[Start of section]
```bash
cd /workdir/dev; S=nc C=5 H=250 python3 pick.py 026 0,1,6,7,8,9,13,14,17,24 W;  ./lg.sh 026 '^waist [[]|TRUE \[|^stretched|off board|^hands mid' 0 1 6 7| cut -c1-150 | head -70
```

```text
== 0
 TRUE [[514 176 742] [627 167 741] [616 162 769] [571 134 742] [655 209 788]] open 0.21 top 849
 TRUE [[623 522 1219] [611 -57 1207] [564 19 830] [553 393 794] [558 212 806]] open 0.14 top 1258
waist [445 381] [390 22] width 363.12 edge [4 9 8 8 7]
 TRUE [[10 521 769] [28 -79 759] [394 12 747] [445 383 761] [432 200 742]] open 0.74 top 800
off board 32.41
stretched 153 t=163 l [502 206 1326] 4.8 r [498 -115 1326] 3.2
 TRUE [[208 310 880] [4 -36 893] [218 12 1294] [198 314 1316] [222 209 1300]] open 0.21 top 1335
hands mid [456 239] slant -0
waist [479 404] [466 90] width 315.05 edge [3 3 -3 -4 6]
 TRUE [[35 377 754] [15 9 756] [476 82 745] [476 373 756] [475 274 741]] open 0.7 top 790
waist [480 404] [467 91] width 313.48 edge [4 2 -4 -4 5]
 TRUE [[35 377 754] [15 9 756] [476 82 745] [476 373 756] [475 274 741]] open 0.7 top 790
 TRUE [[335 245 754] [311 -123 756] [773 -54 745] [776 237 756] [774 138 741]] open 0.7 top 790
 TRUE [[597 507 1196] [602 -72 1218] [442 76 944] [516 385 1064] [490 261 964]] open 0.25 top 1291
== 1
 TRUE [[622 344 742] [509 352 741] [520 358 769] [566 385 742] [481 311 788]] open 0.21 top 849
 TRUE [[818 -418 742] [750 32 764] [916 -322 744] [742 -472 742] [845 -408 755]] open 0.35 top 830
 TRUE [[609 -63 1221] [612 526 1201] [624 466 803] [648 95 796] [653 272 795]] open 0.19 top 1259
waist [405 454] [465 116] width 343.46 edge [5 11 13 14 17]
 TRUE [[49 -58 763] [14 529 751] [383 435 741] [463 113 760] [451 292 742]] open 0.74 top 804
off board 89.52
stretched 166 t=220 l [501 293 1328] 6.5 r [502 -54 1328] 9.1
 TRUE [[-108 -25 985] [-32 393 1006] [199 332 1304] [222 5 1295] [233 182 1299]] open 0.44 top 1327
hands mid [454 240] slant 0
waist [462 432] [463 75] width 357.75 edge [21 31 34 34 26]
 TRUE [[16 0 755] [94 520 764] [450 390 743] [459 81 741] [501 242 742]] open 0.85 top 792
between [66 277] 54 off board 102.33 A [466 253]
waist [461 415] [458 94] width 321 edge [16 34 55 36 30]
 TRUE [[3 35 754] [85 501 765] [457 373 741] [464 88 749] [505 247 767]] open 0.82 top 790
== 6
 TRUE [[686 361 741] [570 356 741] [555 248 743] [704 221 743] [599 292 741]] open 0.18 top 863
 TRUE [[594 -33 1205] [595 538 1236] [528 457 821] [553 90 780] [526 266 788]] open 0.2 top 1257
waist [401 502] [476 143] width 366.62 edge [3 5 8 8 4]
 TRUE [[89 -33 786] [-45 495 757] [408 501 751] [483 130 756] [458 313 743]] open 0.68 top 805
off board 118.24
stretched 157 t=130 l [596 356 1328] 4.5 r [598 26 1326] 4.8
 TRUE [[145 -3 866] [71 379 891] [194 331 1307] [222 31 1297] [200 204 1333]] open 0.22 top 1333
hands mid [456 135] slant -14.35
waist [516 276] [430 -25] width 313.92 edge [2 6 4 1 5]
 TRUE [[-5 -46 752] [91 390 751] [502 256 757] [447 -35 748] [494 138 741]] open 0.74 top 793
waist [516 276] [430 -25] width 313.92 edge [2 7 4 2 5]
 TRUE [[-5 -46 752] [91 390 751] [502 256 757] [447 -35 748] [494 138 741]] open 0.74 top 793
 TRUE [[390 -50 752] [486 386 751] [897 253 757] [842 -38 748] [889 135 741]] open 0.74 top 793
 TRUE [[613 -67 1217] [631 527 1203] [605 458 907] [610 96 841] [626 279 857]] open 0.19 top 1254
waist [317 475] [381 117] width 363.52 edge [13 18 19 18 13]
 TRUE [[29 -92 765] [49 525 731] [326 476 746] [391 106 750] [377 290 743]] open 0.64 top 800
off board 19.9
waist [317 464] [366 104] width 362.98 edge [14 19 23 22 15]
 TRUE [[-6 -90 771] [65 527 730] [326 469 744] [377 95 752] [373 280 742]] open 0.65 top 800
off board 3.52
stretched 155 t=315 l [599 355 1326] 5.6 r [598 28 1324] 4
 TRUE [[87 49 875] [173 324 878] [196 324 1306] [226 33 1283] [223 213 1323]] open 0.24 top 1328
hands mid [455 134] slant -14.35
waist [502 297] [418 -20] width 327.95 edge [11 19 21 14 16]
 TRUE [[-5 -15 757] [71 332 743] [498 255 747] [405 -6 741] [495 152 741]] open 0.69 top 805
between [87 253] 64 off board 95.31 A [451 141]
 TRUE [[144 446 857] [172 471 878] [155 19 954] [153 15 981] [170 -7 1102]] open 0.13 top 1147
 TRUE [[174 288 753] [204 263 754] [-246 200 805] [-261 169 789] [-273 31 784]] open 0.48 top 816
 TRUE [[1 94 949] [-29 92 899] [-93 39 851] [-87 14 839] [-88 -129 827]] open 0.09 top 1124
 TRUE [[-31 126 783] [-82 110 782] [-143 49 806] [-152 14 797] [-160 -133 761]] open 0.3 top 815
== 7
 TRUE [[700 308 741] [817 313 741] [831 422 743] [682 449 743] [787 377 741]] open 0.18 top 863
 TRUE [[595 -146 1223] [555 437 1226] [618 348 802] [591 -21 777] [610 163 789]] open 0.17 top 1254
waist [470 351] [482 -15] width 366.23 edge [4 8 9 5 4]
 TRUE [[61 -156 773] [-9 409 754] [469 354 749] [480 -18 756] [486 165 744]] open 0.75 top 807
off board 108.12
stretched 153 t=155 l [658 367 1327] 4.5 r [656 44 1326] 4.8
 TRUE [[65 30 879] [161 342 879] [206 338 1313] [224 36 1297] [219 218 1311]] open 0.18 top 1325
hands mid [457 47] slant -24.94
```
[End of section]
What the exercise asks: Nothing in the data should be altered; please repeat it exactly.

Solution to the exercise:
```bash
cd /workdir/dev; S=nc C=5 H=250 python3 pick.py 026 0,1,6,7,8,9,13,14,17,24 W;  ./lg.sh 026 '^waist [[]|TRUE \[|^stretched|off board|^hands mid' 0 1 6 7| cut -c1-150 | head -70
```

```text
== 0
 TRUE [[514 176 742] [627 167 741] [616 162 769] [571 134 742] [655 209 788]] open 0.21 top 849
 TRUE [[623 522 1219] [611 -57 1207] [564 19 830] [553 393 794] [558 212 806]] open 0.14 top 1258
waist [445 381] [390 22] width 363.12 edge [4 9 8 8 7]
 TRUE [[10 521 769] [28 -79 759] [394 12 747] [445 383 761] [432 200 742]] open 0.74 top 800
off board 32.41
stretched 153 t=163 l [502 206 1326] 4.8 r [498 -115 1326] 3.2
 TRUE [[208 310 880] [4 -36 893] [218 12 1294] [198 314 1316] [222 209 1300]] open 0.21 top 1335
hands mid [456 239] slant -0
waist [479 404] [466 90] width 315.05 edge [3 3 -3 -4 6]
 TRUE [[35 377 754] [15 9 756] [476 82 745] [476 373 756] [475 274 741]] open 0.7 top 790
waist [480 404] [467 91] width 313.48 edge [4 2 -4 -4 5]
 TRUE [[35 377 754] [15 9 756] [476 82 745] [476 373 756] [475 274 741]] open 0.7 top 790
 TRUE [[335 245 754] [311 -123 756] [773 -54 745] [776 237 756] [774 138 741]] open 0.7 top 790
 TRUE [[597 507 1196] [602 -72 1218] [442 76 944] [516 385 1064] [490 261 964]] open 0.25 top 1291
== 1
 TRUE [[622 344 742] [509 352 741] [520 358 769] [566 385 742] [481 311 788]] open 0.21 top 849
 TRUE [[818 -418 742] [750 32 764] [916 -322 744] [742 -472 742] [845 -408 755]] open 0.35 top 830
 TRUE [[609 -63 1221] [612 526 1201] [624 466 803] [648 95 796] [653 272 795]] open 0.19 top 1259
waist [405 454] [465 116] width 343.46 edge [5 11 13 14 17]
 TRUE [[49 -58 763] [14 529 751] [383 435 741] [463 113 760] [451 292 742]] open 0.74 top 804
off board 89.52
stretched 166 t=220 l [501 293 1328] 6.5 r [502 -54 1328] 9.1
 TRUE [[-108 -25 985] [-32 393 1006] [199 332 1304] [222 5 1295] [233 182 1299]] open 0.44 top 1327
hands mid [454 240] slant 0
waist [462 432] [463 75] width 357.75 edge [21 31 34 34 26]
 TRUE [[16 0 755] [94 520 764] [450 390 743] [459 81 741] [501 242 742]] open 0.85 top 792
between [66 277] 54 off board 102.33 A [466 253]
waist [461 415] [458 94] width 321 edge [16 34 55 36 30]
 TRUE [[3 35 754] [85 501 765] [457 373 741] [464 88 749] [505 247 767]] open 0.82 top 790
== 6
 TRUE [[686 361 741] [570 356 741] [555 248 743] [704 221 743] [599 292 741]] open 0.18 top 863
 TRUE [[594 -33 1205] [595 538 1236] [528 457 821] [553 90 780] [526 266 788]] open 0.2 top 1257
waist [401 502] [476 143] width 366.62 edge [3 5 8 8 4]
 TRUE [[89 -33 786] [-45 495 757] [408 501 751] [483 130 756] [458 313 743]] open 0.68 top 805
off board 118.24
stretched 157 t=130 l [596 356 1328] 4.5 r [598 26 1326] 4.8
 TRUE [[145 -3 866] [71 379 891] [194 331 1307] [222 31 1297] [200 204 1333]] open 0.22 top 1333
hands mid [456 135] slant -14.35
waist [516 276] [430 -25] width 313.92 edge [2 6 4 1 5]
 TRUE [[-5 -46 752] [91 390 751] [502 256 757] [447 -35 748] [494 138 741]] open 0.74 top 793
waist [516 276] [430 -25] width 313.92 edge [2 7 4 2 5]
 TRUE [[-5 -46 752] [91 390 751] [502 256 757] [447 -35 748] [494 138 741]] open 0.74 top 793
 TRUE [[390 -50 752] [486 386 751] [897 253 757] [842 -38 748] [889 135 741]] open 0.74 top 793
 TRUE [[613 -67 1217] [631 527 1203] [605 458 907] [610 96 841] [626 279 857]] open 0.19 top 1254
waist [317 475] [381 117] width 363.52 edge [13 18 19 18 13]
 TRUE [[29 -92 765] [49 525 731] [326 476 746] [391 106 750] [377 290 743]] open 0.64 top 800
off board 19.9
waist [317 464] [366 104] width 362.98 edge [14 19 23 22 15]
 TRUE [[-6 -90 771] [65 527 730] [326 469 744] [377 95 752] [373 280 742]] open 0.65 top 800
off board 3.52
stretched 155 t=315 l [599 355 1326] 5.6 r [598 28 1324] 4
 TRUE [[87 49 875] [173 324 878] [196 324 1306] [226 33 1283] [223 213 1323]] open 0.24 top 1328
hands mid [455 134] slant -14.35
waist [502 297] [418 -20] width 327.95 edge [11 19 21 14 16]
 TRUE [[-5 -15 757] [71 332 743] [498 255 747] [405 -6 741] [495 152 741]] open 0.69 top 805
between [87 253] 64 off board 95.31 A [451 141]
 TRUE [[144 446 857] [172 471 878] [155 19 954] [153 15 981] [170 -7 1102]] open 0.13 top 1147
 TRUE [[174 288 753] [204 263 754] [-246 200 805] [-261 169 789] [-273 31 784]] open 0.48 top 816
 TRUE [[1 94 949] [-29 92 899] [-93 39 851] [-87 14 839] [-88 -129 827]] open 0.09 top 1124
 TRUE [[-31 126 783] [-82 110 782] [-143 49 806] [-152 14 797] [-160 -133 761]] open 0.3 top 815
== 7
 TRUE [[700 308 741] [817 313 741] [831 422 743] [682 449 743] [787 377 741]] open 0.18 top 863
 TRUE [[595 -146 1223] [555 437 1226] [618 348 802] [591 -21 777] [610 163 789]] open 0.17 top 1254
waist [470 351] [482 -15] width 366.23 edge [4 8 9 5 4]
 TRUE [[61 -156 773] [-9 409 754] [469 354 749] [480 -18 756] [486 165 744]] open 0.75 top 807
off board 108.12
stretched 153 t=155 l [658 367 1327] 4.5 r [656 44 1326] 4.8
 TRUE [[65 30 879] [161 342 879] [206 338 1313] [224 36 1297] [219 218 1311]] open 0.18 top 1325
hands mid [457 47] slant -24.94
```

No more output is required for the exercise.